On May 15 a company called NextMedium will take that tactic to a new level with the launch of Embed, an online marketplace for brands and the entertainment companies that want to integrate them. Among those already in talks: Ford (Research), Staples (Research), 20th Century Fox, and media buyer OMD.

Integration has become TV advertising's buzzword of the moment, as digital video recorders--TiVo (Research) and its ilk--have gained ground; they're now present in ten million U.S. viewing households, and Forrester Research projects they'll be in 39% of homes in four years. Not good for companies or ad agencies shelling out big bucks to buy 30-second spots.

Still, integration hasn't been a silver bullet. Deals are difficult to broker, and their impact is hard to measure. Which is where Embed comes in. Networks and other media outlets post their brand-integration availabilities--say, a car for a prime-time chase scene-- and buyers, searching by everything from show ratings to character descriptions, can make an offer.

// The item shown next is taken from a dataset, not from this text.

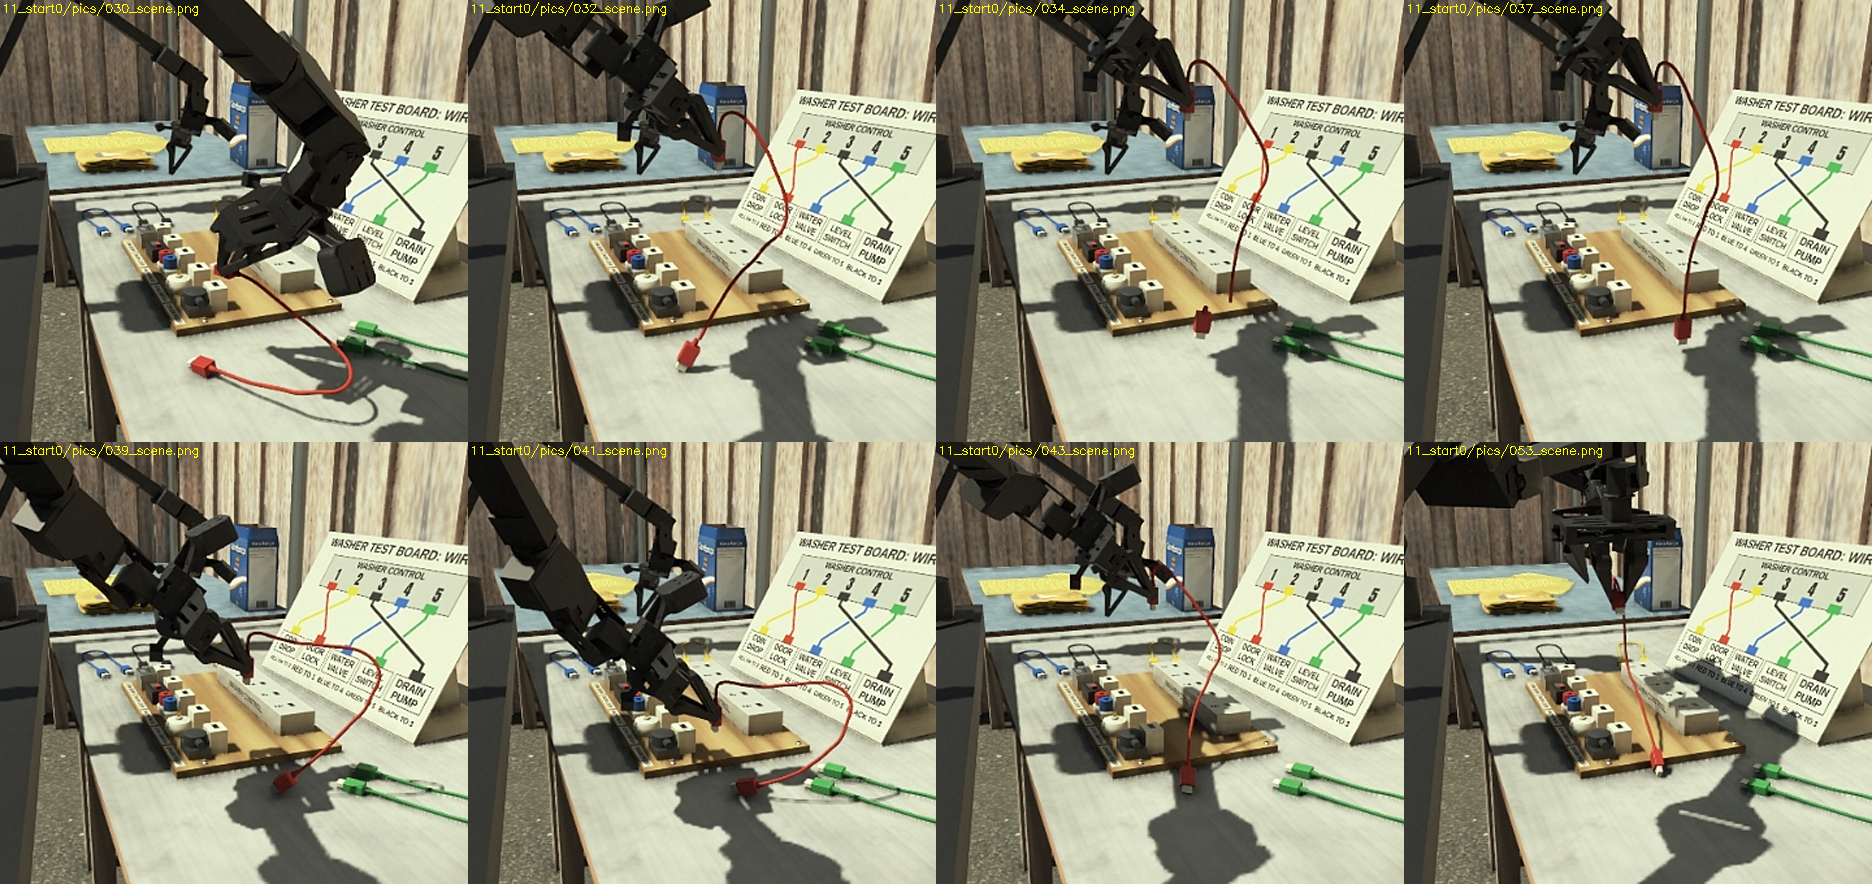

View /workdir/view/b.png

Through a partnership with Nielsen Media Research, buyers and sellers can access a database--called Place*Views--to track the performance of the integrations, from how long they lasted to who actually saw them. Embed (which charges subscription and transaction fees) also uses the data to generate a score it calls a brand's "entertainment IQ." Every time an anxious CMO logs on, that number, along with a nifty market-share pie chart and a clip of his brand's most recent integration, greets him.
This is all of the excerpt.